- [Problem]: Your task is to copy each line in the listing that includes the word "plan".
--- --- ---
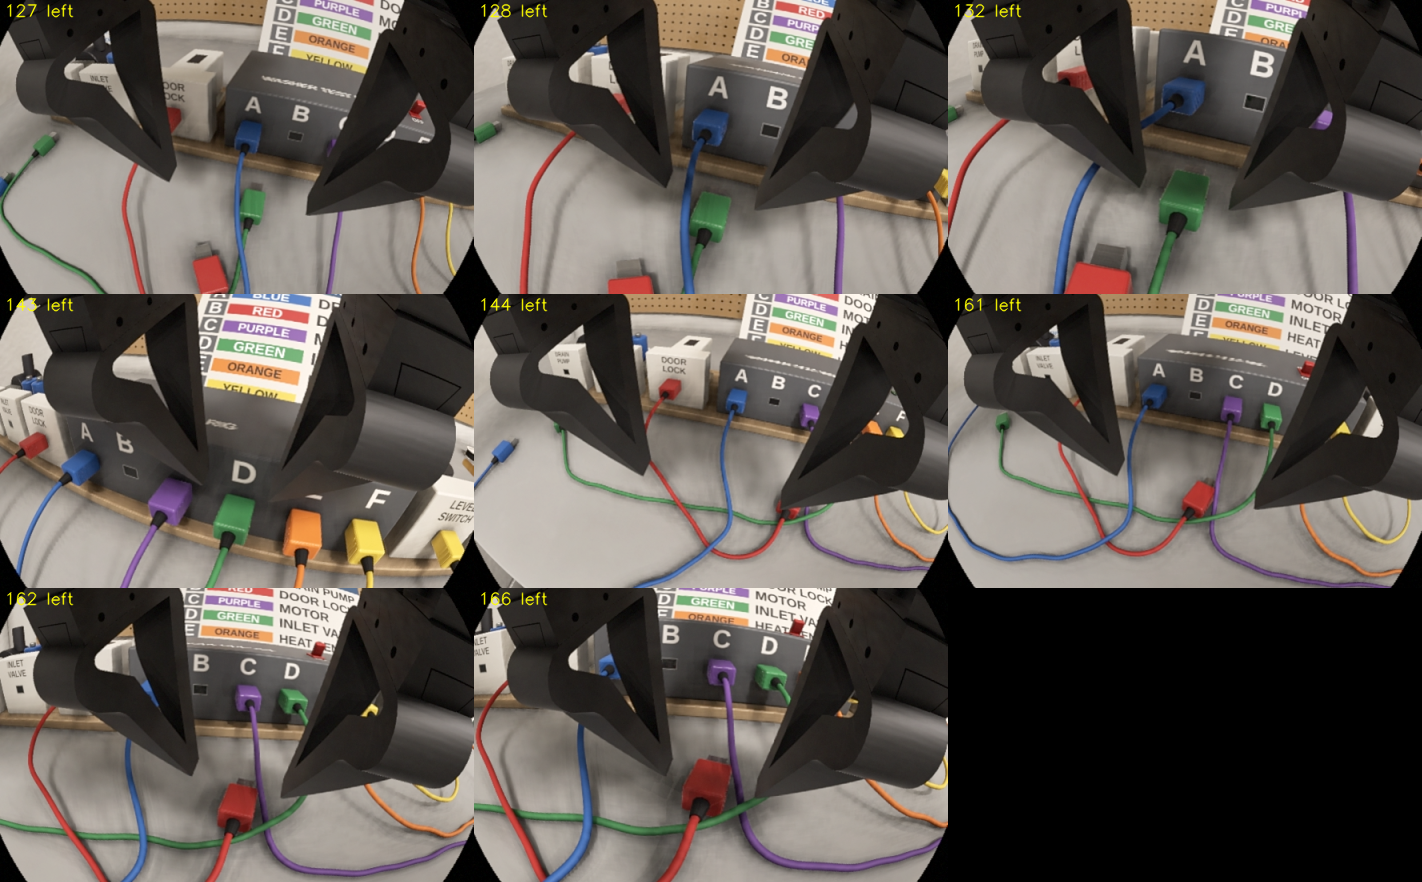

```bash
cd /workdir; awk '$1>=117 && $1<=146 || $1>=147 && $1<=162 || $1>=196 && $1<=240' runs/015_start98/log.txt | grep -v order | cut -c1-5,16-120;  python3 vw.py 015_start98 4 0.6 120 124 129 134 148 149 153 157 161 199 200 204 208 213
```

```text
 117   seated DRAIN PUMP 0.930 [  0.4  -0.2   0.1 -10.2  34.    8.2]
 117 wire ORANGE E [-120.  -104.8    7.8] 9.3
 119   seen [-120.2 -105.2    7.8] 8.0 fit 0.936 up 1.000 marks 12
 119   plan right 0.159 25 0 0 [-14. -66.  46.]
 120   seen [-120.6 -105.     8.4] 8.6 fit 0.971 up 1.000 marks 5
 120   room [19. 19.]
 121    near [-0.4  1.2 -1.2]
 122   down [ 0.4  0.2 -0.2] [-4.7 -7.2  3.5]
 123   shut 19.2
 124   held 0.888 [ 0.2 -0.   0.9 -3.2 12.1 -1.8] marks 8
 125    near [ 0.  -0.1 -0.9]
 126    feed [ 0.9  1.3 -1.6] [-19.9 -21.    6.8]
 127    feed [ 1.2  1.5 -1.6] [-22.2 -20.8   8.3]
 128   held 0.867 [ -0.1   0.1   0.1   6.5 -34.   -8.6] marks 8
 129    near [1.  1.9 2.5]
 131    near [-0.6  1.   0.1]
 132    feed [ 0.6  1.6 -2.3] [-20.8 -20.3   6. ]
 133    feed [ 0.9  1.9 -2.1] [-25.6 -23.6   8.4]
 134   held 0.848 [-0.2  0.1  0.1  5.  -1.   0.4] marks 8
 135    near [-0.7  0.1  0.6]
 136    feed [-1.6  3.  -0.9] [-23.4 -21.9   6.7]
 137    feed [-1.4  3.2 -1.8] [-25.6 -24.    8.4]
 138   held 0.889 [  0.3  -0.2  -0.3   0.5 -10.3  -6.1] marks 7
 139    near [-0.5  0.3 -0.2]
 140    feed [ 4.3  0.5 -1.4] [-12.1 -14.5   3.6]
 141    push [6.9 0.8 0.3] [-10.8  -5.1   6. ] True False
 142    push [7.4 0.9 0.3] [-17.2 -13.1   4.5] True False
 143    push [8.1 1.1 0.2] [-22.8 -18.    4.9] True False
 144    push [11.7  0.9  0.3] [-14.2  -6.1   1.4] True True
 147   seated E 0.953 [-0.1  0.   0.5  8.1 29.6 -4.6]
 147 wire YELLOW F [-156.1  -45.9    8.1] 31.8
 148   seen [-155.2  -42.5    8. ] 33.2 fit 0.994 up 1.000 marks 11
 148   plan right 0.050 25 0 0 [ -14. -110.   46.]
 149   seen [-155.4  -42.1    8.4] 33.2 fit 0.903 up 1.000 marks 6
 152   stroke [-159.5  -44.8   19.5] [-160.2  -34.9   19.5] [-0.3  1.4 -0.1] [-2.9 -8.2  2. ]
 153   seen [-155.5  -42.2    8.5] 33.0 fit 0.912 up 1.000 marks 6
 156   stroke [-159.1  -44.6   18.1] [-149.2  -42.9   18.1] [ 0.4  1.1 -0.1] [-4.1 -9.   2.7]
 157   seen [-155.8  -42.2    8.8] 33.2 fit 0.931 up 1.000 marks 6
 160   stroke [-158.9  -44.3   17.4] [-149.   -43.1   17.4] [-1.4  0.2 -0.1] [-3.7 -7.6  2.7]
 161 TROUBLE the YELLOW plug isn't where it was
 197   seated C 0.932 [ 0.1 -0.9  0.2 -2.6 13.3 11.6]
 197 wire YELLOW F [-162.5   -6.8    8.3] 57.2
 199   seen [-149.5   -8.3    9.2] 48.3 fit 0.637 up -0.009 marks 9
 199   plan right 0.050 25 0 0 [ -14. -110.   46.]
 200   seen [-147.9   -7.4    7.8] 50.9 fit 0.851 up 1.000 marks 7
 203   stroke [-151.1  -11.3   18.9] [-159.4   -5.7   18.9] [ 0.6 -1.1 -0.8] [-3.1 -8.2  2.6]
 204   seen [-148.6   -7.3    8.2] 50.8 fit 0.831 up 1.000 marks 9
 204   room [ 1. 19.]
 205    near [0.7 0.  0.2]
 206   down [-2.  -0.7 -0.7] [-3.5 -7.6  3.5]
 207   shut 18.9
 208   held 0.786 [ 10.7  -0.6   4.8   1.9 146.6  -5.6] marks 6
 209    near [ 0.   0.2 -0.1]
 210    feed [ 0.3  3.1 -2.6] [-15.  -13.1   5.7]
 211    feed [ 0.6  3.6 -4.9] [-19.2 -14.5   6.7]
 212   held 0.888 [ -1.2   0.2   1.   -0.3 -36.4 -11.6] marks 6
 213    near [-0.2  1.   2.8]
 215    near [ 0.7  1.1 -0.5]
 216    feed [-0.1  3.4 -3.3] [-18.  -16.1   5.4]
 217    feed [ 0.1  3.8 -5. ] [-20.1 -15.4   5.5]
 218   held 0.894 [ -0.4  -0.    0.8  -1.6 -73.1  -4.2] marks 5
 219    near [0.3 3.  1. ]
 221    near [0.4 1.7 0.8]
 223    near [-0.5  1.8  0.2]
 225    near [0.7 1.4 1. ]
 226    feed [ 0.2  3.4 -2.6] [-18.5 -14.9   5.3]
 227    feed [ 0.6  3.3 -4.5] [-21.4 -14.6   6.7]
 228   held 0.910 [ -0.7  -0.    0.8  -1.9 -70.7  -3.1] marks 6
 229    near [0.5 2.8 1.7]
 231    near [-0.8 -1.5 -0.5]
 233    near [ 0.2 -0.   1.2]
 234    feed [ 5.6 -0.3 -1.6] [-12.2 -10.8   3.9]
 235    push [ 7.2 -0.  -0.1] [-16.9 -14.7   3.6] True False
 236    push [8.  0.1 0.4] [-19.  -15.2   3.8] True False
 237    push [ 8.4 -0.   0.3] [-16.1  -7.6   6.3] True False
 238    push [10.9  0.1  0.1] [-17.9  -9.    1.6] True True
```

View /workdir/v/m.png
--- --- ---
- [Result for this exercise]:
 119   plan right 0.159 25 0 0 [-14. -66.  46.]
 148   plan right 0.050 25 0 0 [ -14. -110.   46.]
 199   plan right 0.050 25 0 0 [ -14. -110.   46.]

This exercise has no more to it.